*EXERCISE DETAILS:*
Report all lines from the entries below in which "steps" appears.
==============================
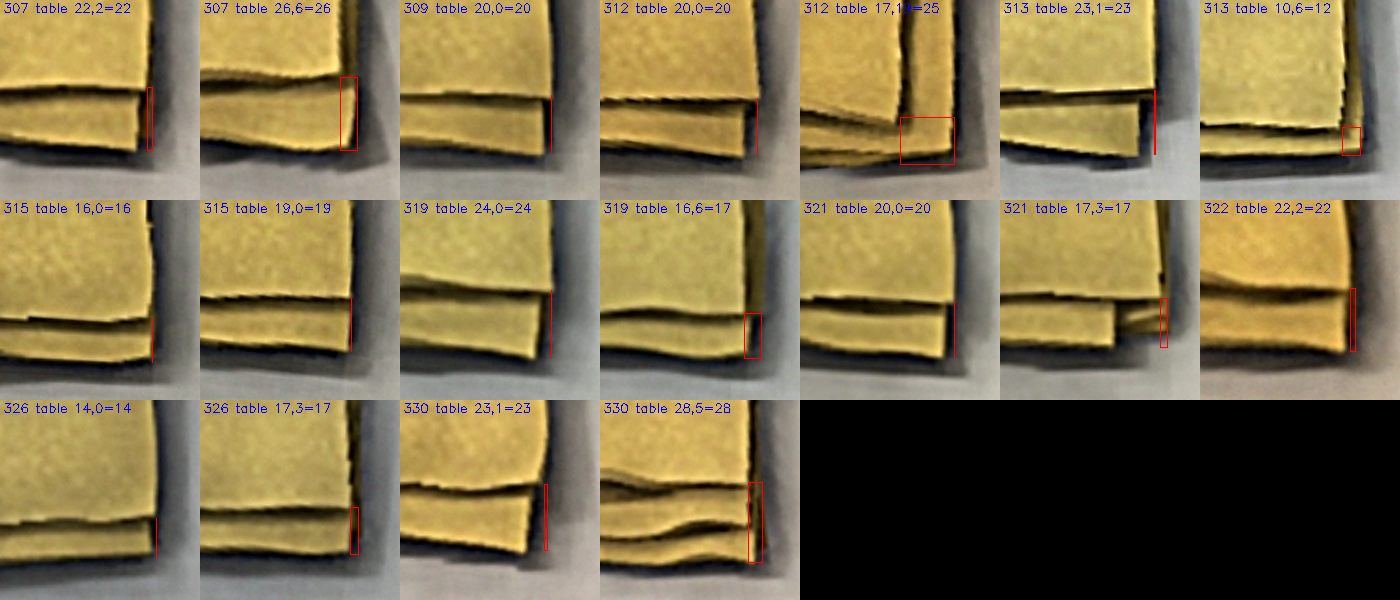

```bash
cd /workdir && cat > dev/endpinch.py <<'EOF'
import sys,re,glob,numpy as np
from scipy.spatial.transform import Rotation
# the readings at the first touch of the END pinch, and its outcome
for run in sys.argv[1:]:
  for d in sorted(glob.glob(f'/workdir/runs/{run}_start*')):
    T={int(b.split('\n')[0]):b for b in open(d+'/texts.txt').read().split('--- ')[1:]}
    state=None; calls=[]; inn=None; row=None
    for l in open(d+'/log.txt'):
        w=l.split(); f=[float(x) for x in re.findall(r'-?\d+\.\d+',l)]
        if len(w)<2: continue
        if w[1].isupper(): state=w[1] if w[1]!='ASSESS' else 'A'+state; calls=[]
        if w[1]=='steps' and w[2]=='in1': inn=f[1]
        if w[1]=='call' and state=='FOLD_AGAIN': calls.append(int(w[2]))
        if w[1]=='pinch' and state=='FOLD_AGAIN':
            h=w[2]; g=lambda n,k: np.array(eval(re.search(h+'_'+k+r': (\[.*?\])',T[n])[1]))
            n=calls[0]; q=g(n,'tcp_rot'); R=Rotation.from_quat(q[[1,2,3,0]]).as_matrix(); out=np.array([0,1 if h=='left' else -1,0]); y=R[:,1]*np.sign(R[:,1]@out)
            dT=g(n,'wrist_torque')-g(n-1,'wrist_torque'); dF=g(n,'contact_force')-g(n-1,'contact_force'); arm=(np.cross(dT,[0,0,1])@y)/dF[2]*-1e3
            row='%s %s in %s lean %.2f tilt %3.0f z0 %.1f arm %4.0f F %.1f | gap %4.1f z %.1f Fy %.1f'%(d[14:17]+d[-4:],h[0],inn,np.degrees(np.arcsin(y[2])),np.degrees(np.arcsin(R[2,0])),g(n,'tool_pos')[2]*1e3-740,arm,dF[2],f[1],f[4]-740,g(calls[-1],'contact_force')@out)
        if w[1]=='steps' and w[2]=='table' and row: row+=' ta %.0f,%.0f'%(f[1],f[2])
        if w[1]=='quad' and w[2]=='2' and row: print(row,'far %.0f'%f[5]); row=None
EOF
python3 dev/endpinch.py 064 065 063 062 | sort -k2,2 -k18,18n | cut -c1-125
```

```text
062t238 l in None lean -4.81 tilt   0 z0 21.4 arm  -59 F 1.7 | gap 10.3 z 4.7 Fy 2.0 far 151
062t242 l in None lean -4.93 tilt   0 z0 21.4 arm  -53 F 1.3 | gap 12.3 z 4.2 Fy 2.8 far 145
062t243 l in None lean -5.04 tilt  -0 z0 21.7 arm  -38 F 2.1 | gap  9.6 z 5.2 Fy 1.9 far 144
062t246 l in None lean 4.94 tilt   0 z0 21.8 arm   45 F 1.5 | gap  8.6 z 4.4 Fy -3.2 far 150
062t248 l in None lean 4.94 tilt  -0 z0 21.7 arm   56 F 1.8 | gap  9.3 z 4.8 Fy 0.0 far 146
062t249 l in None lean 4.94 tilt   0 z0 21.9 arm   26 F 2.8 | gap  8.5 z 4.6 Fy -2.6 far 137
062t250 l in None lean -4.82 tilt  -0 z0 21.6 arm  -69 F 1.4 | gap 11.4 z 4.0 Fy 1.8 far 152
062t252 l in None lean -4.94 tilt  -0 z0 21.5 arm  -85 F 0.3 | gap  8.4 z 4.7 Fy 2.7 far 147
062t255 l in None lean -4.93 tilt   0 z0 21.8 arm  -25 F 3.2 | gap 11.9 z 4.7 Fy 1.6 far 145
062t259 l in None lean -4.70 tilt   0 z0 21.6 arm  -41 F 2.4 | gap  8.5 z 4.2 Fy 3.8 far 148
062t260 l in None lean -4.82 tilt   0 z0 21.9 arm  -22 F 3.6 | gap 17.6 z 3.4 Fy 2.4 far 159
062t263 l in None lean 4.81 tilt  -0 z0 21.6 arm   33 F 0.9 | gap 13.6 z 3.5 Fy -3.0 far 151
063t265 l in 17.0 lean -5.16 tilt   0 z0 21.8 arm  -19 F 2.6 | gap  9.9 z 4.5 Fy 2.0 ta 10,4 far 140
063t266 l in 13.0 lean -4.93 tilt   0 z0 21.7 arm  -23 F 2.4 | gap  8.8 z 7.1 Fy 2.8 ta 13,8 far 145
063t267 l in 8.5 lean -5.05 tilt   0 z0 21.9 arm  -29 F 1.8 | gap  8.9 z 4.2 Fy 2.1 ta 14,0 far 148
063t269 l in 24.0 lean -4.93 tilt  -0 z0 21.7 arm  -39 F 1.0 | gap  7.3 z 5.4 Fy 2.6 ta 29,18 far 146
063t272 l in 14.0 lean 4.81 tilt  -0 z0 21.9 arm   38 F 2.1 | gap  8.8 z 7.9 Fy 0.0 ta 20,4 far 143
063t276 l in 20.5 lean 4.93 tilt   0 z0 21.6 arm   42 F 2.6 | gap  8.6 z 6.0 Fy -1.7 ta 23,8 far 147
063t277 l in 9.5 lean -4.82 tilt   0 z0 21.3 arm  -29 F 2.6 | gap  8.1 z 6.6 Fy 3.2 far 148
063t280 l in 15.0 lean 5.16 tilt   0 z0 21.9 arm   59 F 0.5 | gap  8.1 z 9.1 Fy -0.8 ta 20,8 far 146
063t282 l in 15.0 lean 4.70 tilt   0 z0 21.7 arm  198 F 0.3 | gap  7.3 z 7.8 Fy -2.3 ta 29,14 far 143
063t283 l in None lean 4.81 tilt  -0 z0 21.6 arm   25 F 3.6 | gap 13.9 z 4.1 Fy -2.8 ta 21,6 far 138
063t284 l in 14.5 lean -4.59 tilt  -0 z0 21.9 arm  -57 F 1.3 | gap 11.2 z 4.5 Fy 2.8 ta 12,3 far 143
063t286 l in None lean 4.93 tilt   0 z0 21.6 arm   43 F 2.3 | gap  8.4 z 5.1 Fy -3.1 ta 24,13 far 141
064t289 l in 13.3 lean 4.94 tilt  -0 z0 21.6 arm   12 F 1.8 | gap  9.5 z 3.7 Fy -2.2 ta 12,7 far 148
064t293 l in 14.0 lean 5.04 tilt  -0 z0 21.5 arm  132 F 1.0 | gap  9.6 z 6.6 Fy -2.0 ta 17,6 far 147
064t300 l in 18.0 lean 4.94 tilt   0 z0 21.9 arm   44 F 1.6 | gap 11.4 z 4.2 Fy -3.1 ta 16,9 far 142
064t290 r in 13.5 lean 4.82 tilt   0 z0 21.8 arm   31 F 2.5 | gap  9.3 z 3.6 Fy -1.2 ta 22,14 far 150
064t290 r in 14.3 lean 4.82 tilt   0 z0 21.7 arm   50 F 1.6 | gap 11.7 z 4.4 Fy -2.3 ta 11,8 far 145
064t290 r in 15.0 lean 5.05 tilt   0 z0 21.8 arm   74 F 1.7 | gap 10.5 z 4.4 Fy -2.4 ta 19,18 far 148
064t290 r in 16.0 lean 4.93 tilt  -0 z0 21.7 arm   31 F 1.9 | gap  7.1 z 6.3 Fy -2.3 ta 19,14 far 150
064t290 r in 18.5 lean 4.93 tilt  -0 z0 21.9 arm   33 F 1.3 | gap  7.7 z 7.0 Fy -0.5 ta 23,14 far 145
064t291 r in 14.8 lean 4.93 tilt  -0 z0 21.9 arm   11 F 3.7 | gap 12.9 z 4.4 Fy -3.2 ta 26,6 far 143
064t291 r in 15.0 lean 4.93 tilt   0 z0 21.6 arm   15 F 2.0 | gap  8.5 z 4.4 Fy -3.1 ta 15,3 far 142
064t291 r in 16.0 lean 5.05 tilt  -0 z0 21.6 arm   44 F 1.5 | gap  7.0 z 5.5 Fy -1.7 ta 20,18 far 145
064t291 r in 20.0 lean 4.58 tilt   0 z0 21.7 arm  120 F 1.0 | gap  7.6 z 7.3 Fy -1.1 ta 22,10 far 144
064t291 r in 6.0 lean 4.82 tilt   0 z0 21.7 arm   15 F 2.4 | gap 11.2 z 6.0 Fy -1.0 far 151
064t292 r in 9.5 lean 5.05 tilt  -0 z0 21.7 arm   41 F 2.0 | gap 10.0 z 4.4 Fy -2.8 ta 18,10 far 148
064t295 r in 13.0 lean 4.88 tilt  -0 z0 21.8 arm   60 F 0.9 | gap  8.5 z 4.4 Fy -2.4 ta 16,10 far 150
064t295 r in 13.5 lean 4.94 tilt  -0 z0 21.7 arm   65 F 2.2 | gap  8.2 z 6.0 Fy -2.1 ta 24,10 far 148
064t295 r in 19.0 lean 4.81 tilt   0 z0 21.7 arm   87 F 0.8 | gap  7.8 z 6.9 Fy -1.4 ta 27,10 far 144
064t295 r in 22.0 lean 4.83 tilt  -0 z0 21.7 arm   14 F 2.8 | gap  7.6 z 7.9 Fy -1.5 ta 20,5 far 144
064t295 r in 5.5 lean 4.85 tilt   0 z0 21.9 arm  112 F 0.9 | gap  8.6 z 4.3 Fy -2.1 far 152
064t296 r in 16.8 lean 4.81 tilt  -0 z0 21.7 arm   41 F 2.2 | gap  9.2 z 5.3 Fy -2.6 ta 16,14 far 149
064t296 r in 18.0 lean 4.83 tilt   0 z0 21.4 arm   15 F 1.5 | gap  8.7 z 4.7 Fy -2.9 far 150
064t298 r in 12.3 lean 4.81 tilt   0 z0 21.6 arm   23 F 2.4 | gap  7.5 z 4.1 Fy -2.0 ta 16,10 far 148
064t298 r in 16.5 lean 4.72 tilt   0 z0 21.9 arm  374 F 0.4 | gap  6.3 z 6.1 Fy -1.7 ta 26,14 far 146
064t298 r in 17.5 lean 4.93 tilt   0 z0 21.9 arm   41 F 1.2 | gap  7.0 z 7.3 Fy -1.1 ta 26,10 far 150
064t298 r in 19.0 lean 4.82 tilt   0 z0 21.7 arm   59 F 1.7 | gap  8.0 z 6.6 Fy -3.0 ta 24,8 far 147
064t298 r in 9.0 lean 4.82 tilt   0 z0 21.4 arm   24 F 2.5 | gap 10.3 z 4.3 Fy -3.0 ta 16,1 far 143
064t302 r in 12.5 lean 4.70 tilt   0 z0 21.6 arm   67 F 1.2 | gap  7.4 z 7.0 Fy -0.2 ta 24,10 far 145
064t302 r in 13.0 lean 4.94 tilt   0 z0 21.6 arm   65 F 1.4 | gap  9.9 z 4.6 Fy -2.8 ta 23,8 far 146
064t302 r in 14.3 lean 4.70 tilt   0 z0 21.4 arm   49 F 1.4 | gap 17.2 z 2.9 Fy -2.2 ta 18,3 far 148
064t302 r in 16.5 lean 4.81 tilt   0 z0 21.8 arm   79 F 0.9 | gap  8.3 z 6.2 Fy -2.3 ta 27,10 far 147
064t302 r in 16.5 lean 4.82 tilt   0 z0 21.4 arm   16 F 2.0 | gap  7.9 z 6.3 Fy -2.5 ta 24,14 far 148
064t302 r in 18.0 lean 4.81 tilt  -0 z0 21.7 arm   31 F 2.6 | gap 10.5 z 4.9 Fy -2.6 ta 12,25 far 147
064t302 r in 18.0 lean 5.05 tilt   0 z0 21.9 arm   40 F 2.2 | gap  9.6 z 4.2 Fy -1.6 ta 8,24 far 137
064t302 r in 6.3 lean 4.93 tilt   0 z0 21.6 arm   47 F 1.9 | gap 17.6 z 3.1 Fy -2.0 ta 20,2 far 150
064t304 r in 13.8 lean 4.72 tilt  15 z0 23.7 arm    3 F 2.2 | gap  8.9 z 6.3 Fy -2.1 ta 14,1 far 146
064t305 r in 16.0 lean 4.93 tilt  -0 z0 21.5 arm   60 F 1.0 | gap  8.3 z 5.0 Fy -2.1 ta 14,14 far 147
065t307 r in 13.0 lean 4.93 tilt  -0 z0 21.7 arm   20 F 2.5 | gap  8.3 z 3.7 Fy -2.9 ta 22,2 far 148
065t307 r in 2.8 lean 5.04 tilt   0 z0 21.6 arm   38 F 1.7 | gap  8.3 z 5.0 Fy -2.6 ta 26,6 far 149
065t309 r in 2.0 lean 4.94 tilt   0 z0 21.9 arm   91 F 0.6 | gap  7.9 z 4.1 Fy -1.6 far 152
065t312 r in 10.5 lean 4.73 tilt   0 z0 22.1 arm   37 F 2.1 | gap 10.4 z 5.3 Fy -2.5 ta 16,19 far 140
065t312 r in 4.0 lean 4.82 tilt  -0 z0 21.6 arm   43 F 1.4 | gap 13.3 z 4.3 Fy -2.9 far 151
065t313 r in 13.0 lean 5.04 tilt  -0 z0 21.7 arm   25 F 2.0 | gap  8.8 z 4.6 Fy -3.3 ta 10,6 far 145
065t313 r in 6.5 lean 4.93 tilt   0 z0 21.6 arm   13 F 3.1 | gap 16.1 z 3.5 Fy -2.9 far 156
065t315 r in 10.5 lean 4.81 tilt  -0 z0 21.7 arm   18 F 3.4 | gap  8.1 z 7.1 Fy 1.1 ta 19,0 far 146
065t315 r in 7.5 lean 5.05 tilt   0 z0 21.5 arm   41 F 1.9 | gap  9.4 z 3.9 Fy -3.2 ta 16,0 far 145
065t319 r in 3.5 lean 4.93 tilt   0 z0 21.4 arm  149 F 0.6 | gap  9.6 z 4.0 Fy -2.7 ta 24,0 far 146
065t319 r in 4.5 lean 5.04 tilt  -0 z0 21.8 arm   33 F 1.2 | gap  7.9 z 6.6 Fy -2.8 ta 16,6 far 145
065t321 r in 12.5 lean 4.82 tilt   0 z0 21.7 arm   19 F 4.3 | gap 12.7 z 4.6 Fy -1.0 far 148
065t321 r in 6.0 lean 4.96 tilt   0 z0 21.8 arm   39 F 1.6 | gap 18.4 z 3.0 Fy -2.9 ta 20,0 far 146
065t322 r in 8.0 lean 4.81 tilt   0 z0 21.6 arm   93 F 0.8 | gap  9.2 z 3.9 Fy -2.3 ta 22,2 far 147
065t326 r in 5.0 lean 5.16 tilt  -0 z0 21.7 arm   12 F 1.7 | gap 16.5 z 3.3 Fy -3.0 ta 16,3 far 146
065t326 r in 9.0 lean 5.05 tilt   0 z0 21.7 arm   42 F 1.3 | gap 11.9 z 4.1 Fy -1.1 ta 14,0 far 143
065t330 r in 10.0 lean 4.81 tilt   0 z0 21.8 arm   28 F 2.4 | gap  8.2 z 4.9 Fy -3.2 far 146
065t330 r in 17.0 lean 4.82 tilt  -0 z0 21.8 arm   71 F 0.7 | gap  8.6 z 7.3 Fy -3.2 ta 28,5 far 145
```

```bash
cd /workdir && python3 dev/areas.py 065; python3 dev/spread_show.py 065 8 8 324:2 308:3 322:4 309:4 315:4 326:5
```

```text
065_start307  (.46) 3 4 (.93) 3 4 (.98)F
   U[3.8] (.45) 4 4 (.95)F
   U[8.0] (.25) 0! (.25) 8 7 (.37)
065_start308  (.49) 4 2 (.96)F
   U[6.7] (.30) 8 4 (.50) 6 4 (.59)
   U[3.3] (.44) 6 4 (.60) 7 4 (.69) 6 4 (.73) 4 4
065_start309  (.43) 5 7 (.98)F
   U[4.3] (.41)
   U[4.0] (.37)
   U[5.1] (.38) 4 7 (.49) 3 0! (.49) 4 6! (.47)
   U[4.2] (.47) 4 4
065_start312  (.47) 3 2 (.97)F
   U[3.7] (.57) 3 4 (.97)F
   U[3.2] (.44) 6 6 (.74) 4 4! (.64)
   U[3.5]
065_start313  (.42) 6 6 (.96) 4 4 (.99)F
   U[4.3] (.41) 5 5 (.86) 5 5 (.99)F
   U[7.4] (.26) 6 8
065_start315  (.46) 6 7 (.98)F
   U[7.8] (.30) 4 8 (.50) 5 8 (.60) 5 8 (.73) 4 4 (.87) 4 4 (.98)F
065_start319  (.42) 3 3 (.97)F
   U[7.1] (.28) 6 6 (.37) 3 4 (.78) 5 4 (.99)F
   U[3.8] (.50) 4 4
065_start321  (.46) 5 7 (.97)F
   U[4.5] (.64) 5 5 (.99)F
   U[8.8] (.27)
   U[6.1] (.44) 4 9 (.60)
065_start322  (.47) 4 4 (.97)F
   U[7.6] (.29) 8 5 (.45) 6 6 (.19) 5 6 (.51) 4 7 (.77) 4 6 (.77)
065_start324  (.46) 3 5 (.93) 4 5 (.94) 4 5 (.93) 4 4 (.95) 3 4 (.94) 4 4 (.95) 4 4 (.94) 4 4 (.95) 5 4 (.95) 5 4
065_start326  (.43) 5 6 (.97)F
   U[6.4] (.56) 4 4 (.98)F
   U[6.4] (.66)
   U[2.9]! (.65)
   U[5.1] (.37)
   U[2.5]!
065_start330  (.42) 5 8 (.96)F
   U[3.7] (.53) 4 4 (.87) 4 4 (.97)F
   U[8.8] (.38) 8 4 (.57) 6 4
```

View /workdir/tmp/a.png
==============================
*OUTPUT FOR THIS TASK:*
        if w[1]=='steps' and w[2]=='in1': inn=f[1]
        if w[1]=='steps' and w[2]=='table' and row: row+=' ta %.0f,%.0f'%(f[1],f[2])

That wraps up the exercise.